Deutschland versinkt im Chaos, FDP nennt Bahn-Streik „dreist und verantwortungslos“

Foto: ICE der Deutschen Bahn (über dts Nachrichtenagentur)

In Deutschland funktioniert so gut wie gar nichts mehr. Auch unter normalen Umständen wird den Bürgern das Leben zur Hölle gemacht.

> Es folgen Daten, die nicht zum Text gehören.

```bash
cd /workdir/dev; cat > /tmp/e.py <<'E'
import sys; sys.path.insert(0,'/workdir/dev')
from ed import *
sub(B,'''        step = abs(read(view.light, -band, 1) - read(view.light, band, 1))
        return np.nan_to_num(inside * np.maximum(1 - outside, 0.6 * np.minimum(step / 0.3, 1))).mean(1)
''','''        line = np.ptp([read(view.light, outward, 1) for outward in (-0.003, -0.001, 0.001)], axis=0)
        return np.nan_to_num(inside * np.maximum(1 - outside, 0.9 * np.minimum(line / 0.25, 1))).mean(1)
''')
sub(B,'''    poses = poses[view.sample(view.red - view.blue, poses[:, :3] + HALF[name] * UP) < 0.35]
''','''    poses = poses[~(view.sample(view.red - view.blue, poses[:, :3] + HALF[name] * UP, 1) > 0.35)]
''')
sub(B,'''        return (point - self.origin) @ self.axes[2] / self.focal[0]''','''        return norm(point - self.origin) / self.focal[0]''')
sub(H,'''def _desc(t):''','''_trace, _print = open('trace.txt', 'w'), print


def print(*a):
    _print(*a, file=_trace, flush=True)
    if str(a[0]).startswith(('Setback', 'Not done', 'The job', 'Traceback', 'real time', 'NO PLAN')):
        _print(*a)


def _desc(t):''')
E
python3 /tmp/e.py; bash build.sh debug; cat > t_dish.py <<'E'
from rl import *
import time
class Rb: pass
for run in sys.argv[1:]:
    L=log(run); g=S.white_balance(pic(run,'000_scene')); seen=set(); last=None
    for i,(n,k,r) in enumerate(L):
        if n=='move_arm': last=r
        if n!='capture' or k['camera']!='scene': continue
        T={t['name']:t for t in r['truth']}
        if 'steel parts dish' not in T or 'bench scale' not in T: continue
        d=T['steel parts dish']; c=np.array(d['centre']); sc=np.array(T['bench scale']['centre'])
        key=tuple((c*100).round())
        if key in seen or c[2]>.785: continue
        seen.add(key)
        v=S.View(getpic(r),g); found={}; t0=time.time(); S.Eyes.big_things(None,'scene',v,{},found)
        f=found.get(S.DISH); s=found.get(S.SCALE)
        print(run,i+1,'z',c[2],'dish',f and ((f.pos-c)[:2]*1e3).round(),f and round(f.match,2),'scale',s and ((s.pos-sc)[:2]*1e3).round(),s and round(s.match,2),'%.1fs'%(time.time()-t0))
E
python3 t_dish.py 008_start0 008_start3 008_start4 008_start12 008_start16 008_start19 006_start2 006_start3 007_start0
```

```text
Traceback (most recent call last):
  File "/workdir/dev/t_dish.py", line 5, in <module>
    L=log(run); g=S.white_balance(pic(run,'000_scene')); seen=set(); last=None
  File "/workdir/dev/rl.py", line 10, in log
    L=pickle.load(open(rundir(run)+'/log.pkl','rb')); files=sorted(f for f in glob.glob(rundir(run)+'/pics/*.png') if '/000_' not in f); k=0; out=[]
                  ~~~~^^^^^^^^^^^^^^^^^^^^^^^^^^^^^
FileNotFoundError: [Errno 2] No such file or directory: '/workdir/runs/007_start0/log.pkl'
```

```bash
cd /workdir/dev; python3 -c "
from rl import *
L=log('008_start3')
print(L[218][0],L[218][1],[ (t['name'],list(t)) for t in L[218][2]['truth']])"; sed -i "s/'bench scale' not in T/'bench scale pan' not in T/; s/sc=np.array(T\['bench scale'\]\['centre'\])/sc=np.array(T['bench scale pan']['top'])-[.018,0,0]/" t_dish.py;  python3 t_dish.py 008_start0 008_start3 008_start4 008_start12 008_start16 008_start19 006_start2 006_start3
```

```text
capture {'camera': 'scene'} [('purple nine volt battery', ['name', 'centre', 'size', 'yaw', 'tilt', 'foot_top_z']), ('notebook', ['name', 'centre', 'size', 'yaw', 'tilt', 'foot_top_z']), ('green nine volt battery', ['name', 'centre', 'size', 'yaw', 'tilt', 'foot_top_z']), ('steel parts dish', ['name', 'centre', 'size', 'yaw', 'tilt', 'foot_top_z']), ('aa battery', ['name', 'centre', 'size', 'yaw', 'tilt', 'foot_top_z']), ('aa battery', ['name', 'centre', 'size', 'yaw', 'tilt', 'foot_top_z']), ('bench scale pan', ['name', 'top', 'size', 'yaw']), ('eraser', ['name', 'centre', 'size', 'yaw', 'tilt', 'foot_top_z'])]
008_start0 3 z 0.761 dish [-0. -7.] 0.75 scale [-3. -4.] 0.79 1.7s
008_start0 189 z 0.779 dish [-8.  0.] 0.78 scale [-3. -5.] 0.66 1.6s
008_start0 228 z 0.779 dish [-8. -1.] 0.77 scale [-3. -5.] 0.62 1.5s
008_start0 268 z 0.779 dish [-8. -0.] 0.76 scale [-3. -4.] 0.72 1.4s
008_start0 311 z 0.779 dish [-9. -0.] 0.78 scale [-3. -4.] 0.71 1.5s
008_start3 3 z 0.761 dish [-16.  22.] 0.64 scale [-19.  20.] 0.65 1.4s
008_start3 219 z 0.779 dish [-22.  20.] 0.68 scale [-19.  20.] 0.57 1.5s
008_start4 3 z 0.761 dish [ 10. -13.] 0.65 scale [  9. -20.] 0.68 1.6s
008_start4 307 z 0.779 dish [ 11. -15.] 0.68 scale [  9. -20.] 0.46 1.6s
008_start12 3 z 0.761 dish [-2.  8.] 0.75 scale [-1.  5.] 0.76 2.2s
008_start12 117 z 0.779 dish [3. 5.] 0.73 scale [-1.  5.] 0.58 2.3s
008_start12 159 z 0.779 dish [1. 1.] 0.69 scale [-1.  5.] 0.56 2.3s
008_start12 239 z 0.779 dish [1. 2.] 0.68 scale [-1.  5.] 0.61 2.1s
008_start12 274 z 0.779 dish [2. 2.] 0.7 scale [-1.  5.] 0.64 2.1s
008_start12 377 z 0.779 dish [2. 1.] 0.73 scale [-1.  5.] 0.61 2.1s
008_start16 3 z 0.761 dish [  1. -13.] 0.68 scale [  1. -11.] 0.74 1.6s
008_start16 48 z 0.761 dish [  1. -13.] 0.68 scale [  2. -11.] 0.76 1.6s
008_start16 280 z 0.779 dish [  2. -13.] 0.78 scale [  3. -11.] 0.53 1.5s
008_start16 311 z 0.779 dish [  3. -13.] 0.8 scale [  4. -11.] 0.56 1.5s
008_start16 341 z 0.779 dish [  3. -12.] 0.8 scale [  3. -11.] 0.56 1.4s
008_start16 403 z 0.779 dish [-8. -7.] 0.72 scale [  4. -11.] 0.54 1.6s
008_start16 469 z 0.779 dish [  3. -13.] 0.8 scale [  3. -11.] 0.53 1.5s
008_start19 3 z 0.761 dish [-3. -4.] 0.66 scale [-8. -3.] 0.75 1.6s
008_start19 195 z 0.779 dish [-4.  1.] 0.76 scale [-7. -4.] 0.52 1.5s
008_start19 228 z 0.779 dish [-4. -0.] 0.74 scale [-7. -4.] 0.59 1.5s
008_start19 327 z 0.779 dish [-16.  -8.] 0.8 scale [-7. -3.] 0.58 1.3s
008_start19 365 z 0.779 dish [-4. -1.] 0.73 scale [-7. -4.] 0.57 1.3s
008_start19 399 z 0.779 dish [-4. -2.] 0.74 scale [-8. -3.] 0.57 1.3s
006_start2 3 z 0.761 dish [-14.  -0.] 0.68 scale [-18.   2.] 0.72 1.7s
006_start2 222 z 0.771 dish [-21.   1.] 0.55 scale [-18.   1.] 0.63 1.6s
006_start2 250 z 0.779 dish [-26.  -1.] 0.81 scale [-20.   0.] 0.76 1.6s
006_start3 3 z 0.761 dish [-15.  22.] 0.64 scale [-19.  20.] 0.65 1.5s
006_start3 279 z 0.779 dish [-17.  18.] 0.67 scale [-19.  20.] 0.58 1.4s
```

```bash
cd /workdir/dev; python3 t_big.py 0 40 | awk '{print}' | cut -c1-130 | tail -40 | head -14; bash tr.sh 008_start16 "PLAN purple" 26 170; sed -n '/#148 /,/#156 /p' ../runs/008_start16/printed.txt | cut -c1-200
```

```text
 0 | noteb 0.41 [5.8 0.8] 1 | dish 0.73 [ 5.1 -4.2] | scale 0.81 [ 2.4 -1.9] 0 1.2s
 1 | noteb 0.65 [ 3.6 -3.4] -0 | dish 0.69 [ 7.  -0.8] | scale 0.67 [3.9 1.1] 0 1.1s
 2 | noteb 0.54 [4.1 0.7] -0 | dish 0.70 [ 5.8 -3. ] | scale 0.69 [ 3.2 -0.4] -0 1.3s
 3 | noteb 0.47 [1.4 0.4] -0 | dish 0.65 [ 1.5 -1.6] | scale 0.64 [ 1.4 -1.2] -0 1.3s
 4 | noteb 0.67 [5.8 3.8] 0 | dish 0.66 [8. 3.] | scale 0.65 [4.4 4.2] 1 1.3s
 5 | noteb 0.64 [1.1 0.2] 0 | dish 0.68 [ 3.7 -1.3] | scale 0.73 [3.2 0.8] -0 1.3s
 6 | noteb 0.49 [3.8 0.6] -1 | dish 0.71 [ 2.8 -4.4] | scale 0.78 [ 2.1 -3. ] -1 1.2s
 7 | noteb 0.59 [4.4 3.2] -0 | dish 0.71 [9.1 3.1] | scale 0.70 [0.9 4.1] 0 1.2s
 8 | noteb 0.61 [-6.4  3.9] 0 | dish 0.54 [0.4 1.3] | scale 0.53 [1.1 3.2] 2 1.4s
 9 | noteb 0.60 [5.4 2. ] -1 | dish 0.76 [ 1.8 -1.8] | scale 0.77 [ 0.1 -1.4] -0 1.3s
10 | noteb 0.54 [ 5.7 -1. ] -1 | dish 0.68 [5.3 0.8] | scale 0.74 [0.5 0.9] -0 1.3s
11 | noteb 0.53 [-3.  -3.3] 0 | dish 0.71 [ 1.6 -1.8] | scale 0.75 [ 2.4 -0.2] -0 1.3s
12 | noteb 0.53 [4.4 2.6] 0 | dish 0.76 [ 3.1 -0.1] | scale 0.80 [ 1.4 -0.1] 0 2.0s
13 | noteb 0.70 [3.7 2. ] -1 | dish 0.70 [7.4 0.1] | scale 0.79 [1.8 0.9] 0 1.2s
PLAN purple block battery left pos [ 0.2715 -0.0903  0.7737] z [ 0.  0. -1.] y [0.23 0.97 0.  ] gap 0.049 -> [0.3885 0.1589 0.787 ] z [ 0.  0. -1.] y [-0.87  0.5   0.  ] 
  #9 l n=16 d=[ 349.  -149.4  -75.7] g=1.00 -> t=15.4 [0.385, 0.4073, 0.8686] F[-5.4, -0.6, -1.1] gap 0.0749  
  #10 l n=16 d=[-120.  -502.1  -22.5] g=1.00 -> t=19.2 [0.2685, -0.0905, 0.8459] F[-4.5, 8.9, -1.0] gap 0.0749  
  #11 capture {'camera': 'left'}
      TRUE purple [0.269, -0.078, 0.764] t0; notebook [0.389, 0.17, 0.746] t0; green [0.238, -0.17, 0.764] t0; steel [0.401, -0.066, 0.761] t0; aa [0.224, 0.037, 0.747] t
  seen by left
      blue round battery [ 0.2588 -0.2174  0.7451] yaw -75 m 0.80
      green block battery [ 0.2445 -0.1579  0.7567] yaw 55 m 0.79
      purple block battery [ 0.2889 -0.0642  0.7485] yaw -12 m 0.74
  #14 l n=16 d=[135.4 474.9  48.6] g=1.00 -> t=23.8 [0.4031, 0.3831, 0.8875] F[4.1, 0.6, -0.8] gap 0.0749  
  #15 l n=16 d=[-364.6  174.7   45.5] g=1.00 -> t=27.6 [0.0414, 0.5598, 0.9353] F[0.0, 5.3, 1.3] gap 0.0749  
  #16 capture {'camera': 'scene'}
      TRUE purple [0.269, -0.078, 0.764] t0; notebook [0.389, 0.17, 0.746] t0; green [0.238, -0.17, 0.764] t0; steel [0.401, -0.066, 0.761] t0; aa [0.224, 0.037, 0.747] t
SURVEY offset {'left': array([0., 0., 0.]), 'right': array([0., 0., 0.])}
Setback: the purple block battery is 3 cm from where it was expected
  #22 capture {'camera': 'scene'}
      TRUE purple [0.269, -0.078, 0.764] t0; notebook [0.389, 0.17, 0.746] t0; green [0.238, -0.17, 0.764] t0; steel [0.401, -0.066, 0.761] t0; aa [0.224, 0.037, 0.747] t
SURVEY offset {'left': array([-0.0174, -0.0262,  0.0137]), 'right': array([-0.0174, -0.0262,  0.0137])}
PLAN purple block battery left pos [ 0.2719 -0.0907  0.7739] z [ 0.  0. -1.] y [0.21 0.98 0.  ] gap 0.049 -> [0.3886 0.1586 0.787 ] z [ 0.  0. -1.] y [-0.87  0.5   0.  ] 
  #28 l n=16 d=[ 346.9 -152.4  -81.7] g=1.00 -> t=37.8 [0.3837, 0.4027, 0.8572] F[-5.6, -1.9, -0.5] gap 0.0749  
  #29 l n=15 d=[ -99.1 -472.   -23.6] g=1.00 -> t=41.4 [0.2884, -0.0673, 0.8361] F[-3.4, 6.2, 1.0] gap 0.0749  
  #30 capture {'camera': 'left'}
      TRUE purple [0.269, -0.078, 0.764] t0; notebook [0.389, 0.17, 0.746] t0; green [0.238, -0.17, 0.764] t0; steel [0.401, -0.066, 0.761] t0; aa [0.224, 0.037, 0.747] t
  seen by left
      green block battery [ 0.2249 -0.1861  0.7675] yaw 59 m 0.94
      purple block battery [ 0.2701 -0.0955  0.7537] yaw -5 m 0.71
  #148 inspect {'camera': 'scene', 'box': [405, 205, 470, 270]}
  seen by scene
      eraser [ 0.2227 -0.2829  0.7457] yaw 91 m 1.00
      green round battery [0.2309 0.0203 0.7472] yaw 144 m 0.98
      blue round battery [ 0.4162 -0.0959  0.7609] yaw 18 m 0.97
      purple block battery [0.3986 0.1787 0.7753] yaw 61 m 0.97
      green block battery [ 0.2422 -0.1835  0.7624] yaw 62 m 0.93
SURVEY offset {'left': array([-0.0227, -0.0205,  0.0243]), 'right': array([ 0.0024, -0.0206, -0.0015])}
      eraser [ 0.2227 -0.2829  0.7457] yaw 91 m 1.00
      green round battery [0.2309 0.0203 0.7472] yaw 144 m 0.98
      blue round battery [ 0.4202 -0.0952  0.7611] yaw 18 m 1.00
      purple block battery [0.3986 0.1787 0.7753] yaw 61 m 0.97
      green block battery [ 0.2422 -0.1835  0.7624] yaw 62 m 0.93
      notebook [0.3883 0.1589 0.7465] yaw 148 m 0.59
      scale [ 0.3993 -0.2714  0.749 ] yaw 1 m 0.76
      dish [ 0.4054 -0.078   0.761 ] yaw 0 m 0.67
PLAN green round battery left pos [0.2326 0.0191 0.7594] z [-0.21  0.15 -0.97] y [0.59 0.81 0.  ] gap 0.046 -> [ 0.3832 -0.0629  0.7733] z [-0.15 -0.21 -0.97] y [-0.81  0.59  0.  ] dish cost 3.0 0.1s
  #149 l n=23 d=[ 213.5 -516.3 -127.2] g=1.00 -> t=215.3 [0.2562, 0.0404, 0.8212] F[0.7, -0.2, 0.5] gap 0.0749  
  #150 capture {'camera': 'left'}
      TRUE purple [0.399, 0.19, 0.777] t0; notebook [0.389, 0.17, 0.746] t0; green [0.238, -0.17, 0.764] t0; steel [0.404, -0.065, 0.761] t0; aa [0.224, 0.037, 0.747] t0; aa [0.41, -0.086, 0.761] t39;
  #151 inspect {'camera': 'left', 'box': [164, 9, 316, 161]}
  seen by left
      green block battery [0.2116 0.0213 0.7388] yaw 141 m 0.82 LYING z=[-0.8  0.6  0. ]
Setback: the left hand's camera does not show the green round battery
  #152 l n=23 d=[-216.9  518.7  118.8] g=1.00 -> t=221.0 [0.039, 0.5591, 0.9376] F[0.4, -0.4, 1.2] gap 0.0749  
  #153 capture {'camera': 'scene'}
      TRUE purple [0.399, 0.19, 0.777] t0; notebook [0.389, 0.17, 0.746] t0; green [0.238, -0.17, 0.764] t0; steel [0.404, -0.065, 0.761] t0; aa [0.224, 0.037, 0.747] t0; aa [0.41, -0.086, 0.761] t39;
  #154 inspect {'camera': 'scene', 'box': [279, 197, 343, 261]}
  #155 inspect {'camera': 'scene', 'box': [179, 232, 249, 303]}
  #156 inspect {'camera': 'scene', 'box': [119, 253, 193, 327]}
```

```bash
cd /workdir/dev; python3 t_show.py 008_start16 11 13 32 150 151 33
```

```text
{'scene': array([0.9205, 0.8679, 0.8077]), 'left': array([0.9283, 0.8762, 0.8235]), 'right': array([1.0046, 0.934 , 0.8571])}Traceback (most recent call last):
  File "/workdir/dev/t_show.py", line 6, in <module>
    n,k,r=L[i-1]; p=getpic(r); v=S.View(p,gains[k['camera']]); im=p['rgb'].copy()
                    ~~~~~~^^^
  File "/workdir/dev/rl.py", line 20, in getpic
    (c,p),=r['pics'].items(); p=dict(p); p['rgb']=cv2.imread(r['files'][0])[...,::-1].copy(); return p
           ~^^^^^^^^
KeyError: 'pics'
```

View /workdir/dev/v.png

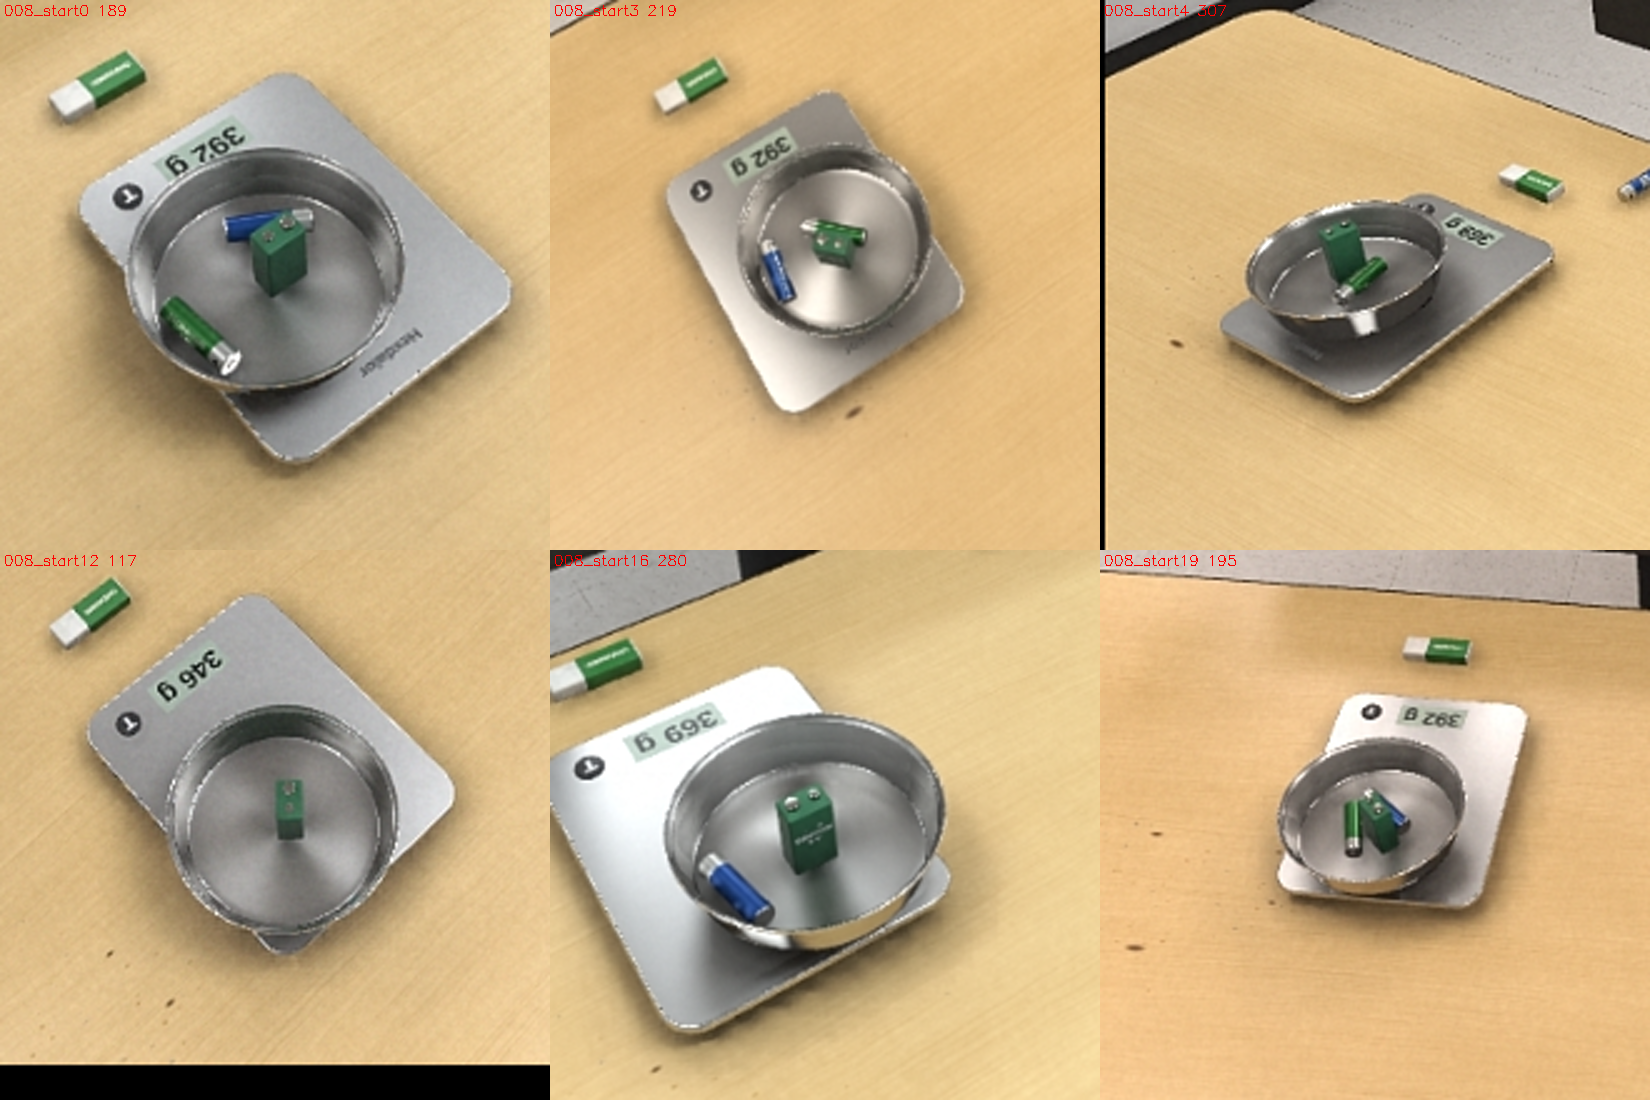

Wenn dann die Gewerkschaften auch noch ihr vergiftetes Süppchen kochen, ist das Chaos perfekt. Keiner kommt mehr zur Arbeit, die Autobahnen sind verstopft und dass nur, damit die Bahn etwas später wieder die Fahrpreise erhöhen kann. Selbst die FDP ist entsetzt:

Sie hat jetzt scharfe Kritik am Warnstreik der Eisenbahner-Gewerkschaft EVG geübt. „Erst streikt die Technik, jetzt das Personal: Die Bahn ausgerechnet zum Fahrplanwechsel in dieser angespannten Lage trotz eines guten Angebotes zu bestreiken ist dreist und verantwortungslos“, sagte Oliver Luksic, verkehrspolitischer Sprecher der FDP-Bundestagsfraktion, dem „Redaktionsnetzwerk Deutschland“ (Dienstagsausgaben). „Dieser unnötige Streik trifft Kunden und Bahn zur Unzeit, er verschärft die sowieso angespannte Lage der Bahn und damit schneiden sich die Gewerkschafter ins eigene Fleisch.“

Unterdessen teilte die Bahn mit, dass sie auch nach dem Streikende weiter mit Auswirkungen auf den Bahnverkehr rechnet. Sowohl im Fernverkehr als auch im Regionalverkehr, insbesondere in den stark betroffenen Regionen wie Bayern und Nordrhein-Westfalen, könnten sich die Einschränkungen noch den ganzen Tag hinziehen, so die Bahn am Montagvormittag. Das Unternehmen rief die EVG zur Rückkehr an den Verhandlungstisch auf.

„Wer verhandelt, muss bereit sein, sich auf den Anderen zuzubewegen. Die DB hat die EVG zur Fortsetzung der Verhandlung am heutigen Nachmittag aufgefordert“, sagte eine Sprecherin.